Сменяя друг друга, мы всю ночь дежурили у бабки, она задыхалась, обливалась потом, забывалась. Пришло утро, морозное, сверкающее, с розовым солнцем, от которого и снег, и сосульки над окном, и вся комната стали розовыми.
И вдруг бабке стало хорошо, она задышала свободно, глубоко, со счастливым облегчением откинулась на подушку.
– Кризис прошел! – воскликнула мама, поворачиваясь ко мне с сияющим лицом. – Боже мой, всё хорошо!
Я кинулся к форточке, закричал деду, бывшему во дворе:
– Бабке хорошо!
Но, обернувшись, увидел, что мать странно замерла, вглядываясь в бабкино лицо. Лицо бледнело, бледнело. Бабка задышала неровно и слабо – и перестала дышать совсем.
– Она умирает!!! – завизжала мать. – Деньги! Деньги же, пятаки, скорее!

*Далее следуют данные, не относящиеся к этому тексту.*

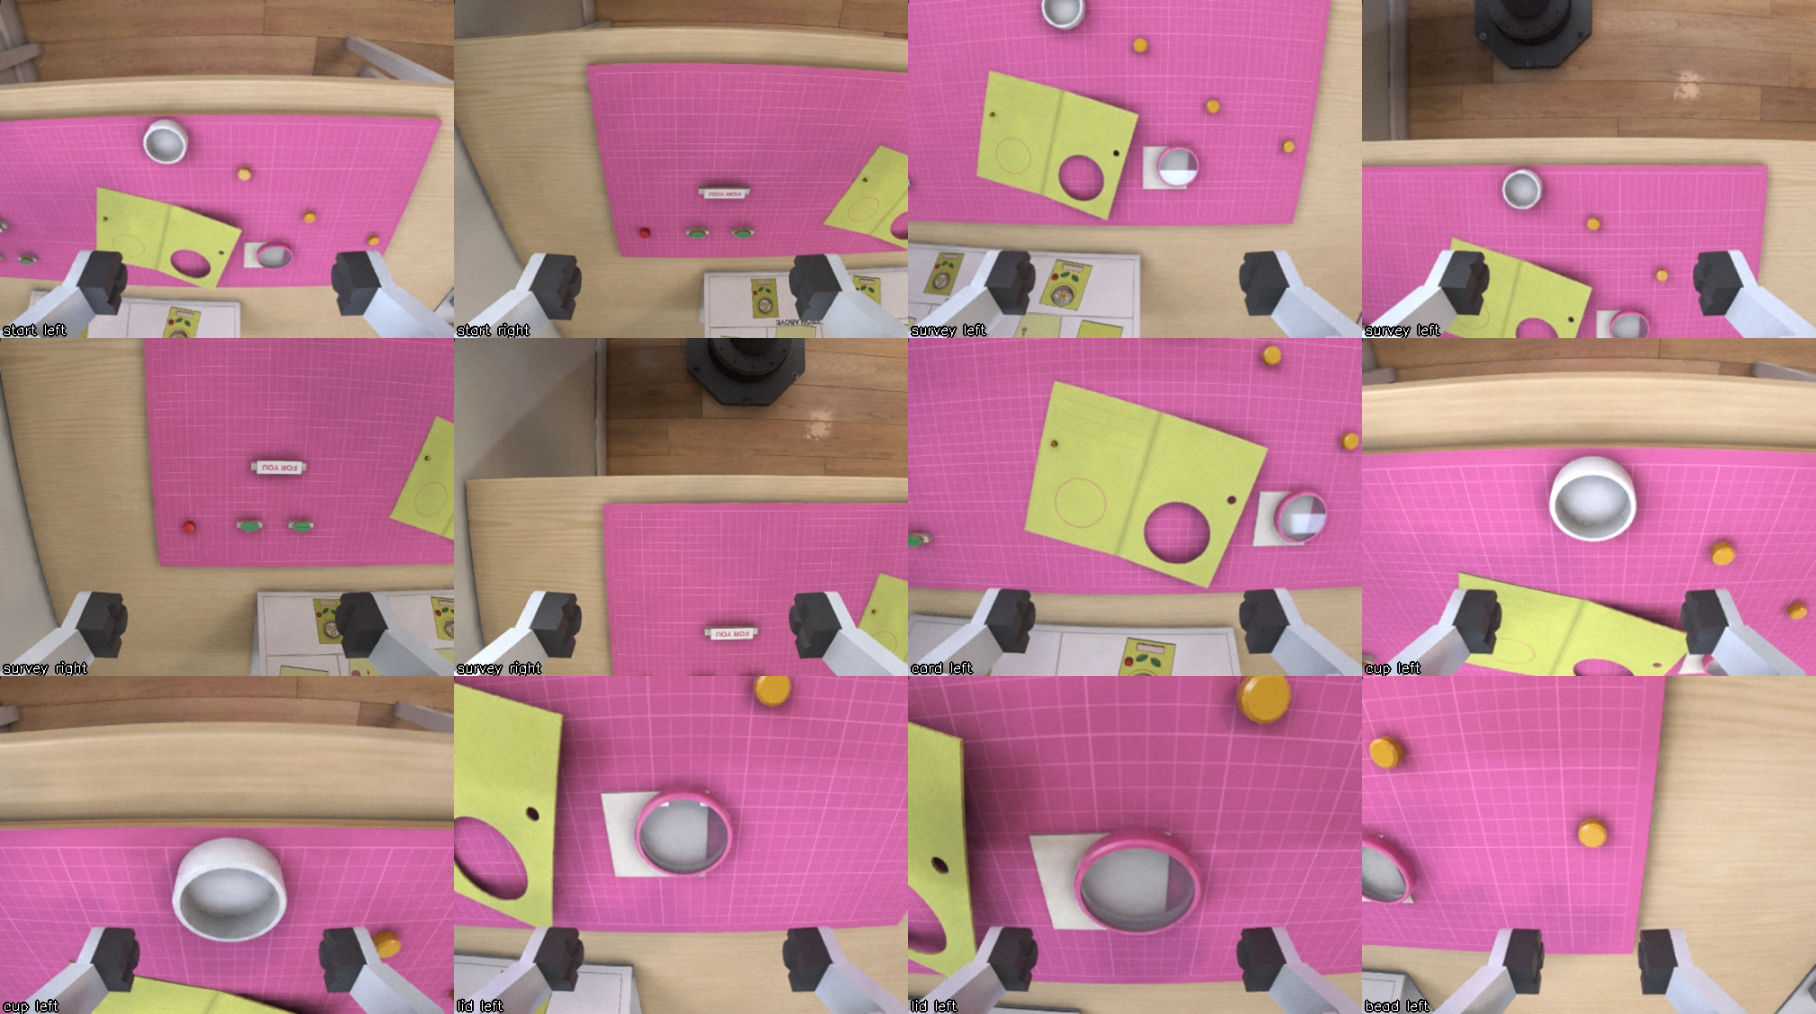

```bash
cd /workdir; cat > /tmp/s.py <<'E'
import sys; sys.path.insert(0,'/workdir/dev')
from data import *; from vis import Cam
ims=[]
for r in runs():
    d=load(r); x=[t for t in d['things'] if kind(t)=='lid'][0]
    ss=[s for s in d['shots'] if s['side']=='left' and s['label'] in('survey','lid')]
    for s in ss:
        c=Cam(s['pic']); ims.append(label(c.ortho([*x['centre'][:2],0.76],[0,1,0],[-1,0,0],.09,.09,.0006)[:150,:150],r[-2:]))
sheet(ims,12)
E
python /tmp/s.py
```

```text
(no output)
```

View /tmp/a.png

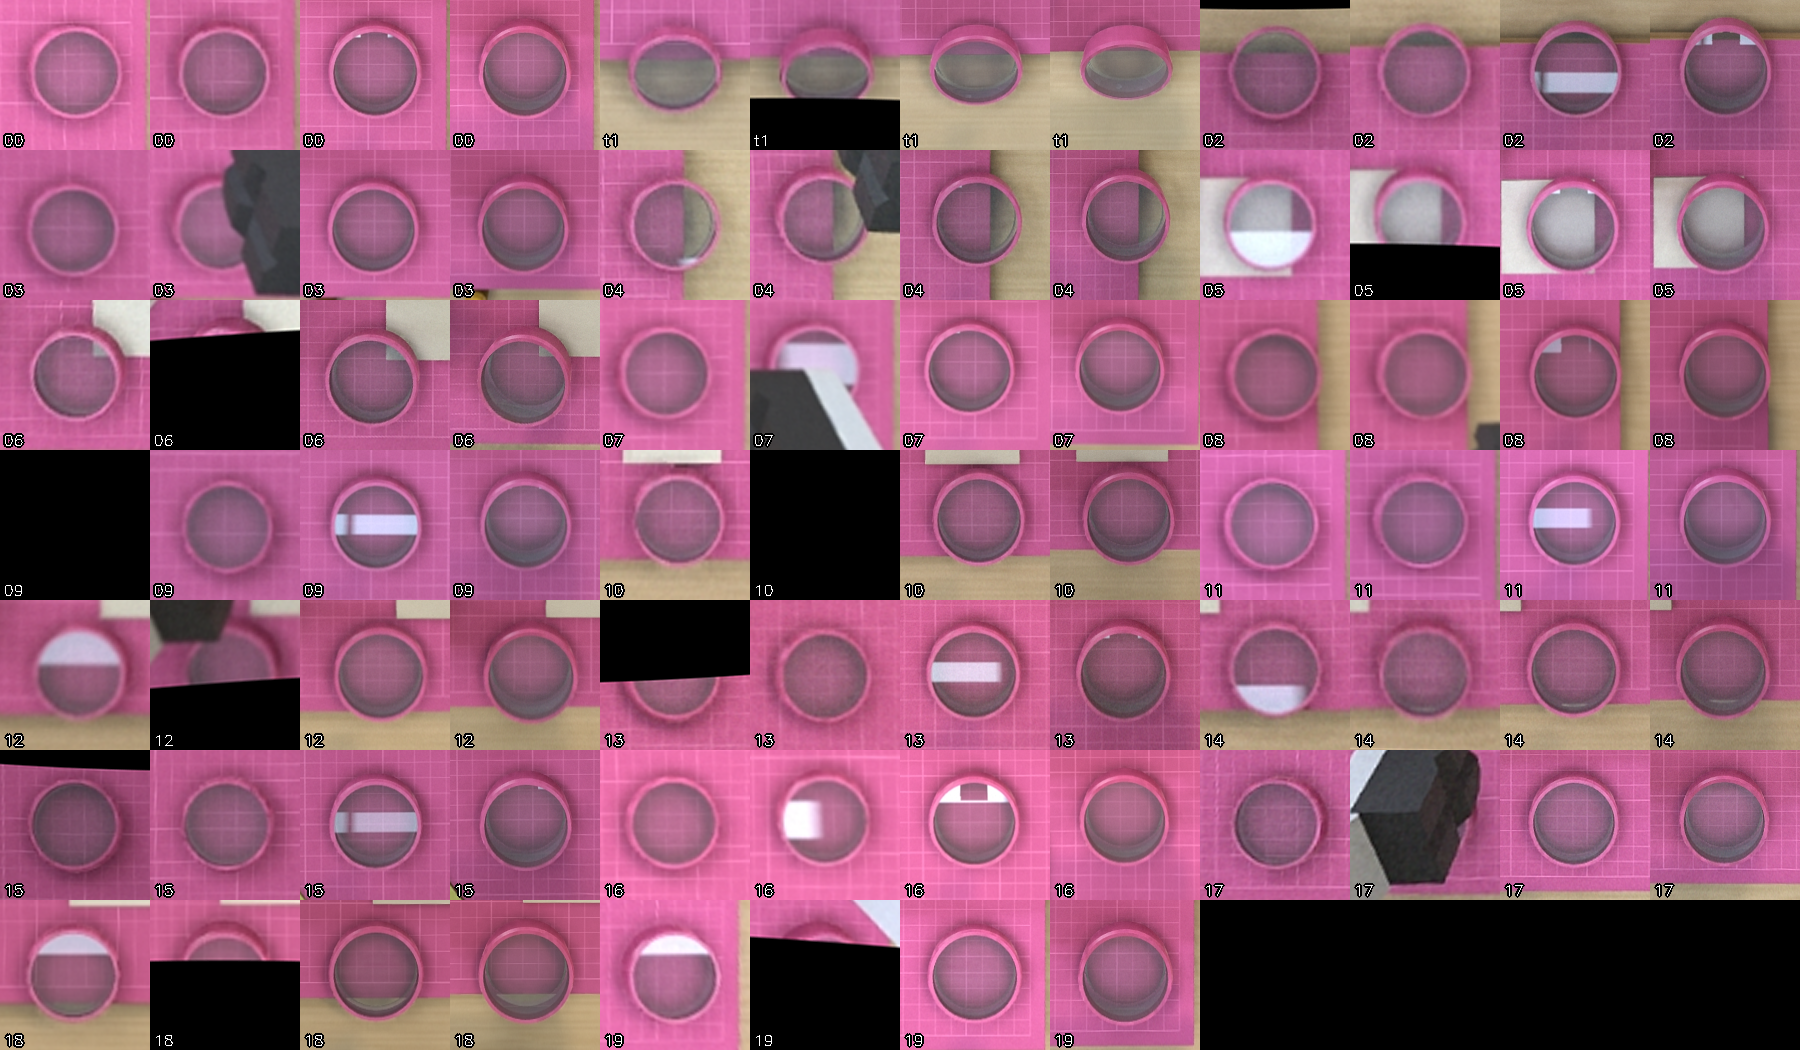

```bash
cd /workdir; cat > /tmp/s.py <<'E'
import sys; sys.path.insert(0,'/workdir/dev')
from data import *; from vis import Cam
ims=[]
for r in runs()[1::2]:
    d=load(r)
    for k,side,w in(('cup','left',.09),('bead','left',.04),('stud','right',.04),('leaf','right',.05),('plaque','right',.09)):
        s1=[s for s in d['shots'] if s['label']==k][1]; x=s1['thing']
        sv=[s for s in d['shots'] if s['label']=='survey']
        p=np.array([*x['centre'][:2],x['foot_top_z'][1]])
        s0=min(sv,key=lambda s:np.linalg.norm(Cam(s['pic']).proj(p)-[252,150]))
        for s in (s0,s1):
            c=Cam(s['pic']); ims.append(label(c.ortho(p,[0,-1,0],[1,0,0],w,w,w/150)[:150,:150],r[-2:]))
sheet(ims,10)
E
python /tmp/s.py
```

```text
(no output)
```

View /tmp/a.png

В коробке с нитками и пуговицами у бабки хранились старинные серебряные полтинники и медные пятаки, и она говорила, что когда умрет, этими деньгами нужно накрыть глаза. Я кинулся к этой коробке, словно в ней было всё спасение. Принес, совал матери, но она кричала, трясла бабку, гладила по плечам, потом, наконец, вырвала у меня пятаки и положила их бабке на глаза. И всё.
У бабки стал отчужденный, строгий и торжественный вид с этими темными, с прозеленью пятаками.
На гроб не было денег. Дед взял пилу и рубанок, достал из сарая несколько старых досок, я помогал, и мы сколотили неуклюжий и не совсем правильный гроб. Его следовало покрасить в коричневый цвет, но такой краски у деда не было, а нашлась банка голубой «кроватной» краски. Он поколебался, подумал, выкрасил гроб в небесно-голубой цвет и поставил сушиться во дворе. Никогда в жизни не видел небесно-голубых гробов.
В дом, конечно, набились соседки, старухи, они исправно голосили, превозносили добродетели покойной, наперебой показывали юбки и башмаки, подаренные ею по секрету от деда, и они теперь яростно тыкали их деду под нос:
– Вот, Семерик, какая у тебя была жена, а ты ее всю жизнь поедом ел!